In terms of an income protection insurance policy not paying out because your insurer has become insolvent, you don’t need to worry. All insurers are covered by the FSCS (Financial Services Compensation Scheme), so you’re protected in that sense too.


Which income protection insurer is right for you?

Choosing which policy and insurer to go for when buying income protection takes time. There's lots to consider and compare. But protecting yourself financially in case of illness should never be about guesswork.

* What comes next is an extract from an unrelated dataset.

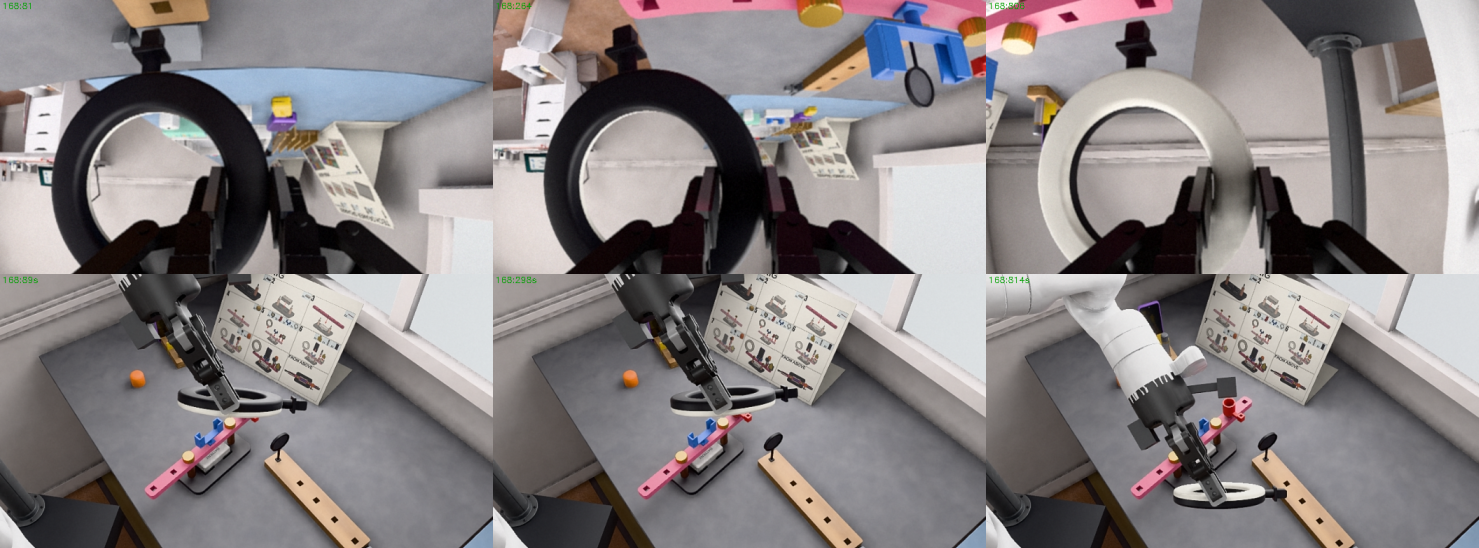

This is why we created Anorak. We're an independent online broker for income protection, which means we're here to help you make truly informed decisions when buying cover. We provide regulated advice and help you choose which insurer to go for based on your unique circumstances – so you have peace of mind you're choosing the right one (especially if the most suitable insurer for you is actually one you haven't used before).

Use Anorak's online tool or talk to one of our advisers over the phone to get:

  • Free advice about your income protection needs
  • Helping choose the right policy and insurer
  • Peace of mind that you're making informed decisions
Which income protection insurer is best for you? Let's work it out, starting with your age:
18-24
25-34
35-44
45+
Is it worth getting income protection insurance?
Being too sick to work can have big, long-lasting financial consequences. Income protection is worth it if you value peace of mind that long-term illness won’t damage your finances, and if the risk of not being covered is simply too great in your circumstances.
What is the average cost of income protection insurance?
The cost of income protection is highly variable depending who is buying the cover and what cover they are buying, so it’s tricky to give a reliable average. Things which affect the price include your profile (age, health, lifestyle) and many factors around the cover itself (type, term, amount, waiting period). See our guide to how much income protection costs for some typical prices.
What doesn't income protection cover?
Income protection doesn’t cover any loss of income that isn’t health-related – like redundancy or unemployment. As standard, policies cover you if you can’t work for any medical reason, though there might be an exclusion placed on your policy depending on what you disclose about your health when you take out the policy.
How can I reduce my income protection premium?
Two key ways to reduce the price of income protection premiums is by choosing a longer waiting period and opting for short-term cover instead of full-term (or long-term).

All income protection policies come with a waiting period, which is how long you wait between becoming too ill work and starting to receive your monthly income protection benefit. You can typically choose 1, 4, 8, 13, 26, or 52 weeks. The longer your waiting period, the cheaper your monthly premiums.

Your cover can also be short-term or full-term. The difference between the two is in the maximum time they’d pay out per claim. A full-term policy pays out for as long as you need, whereas a short-term policy has a maximum payment cap – usually of 1, 2 or 5 years. Short-term cover is cheaper than full-term cover.
How much should you spend on income protection?
When taking out income protection, making sure your monthly premiums are affordable is key, but so is making sure the cover you buy is adequate. There’s no point paying for insufficient cover that wouldn’t support you in the way you need it to if you needed to claim. There are several settings you can tweak when choosing cover to ensure both adequate cover and affordable premiums.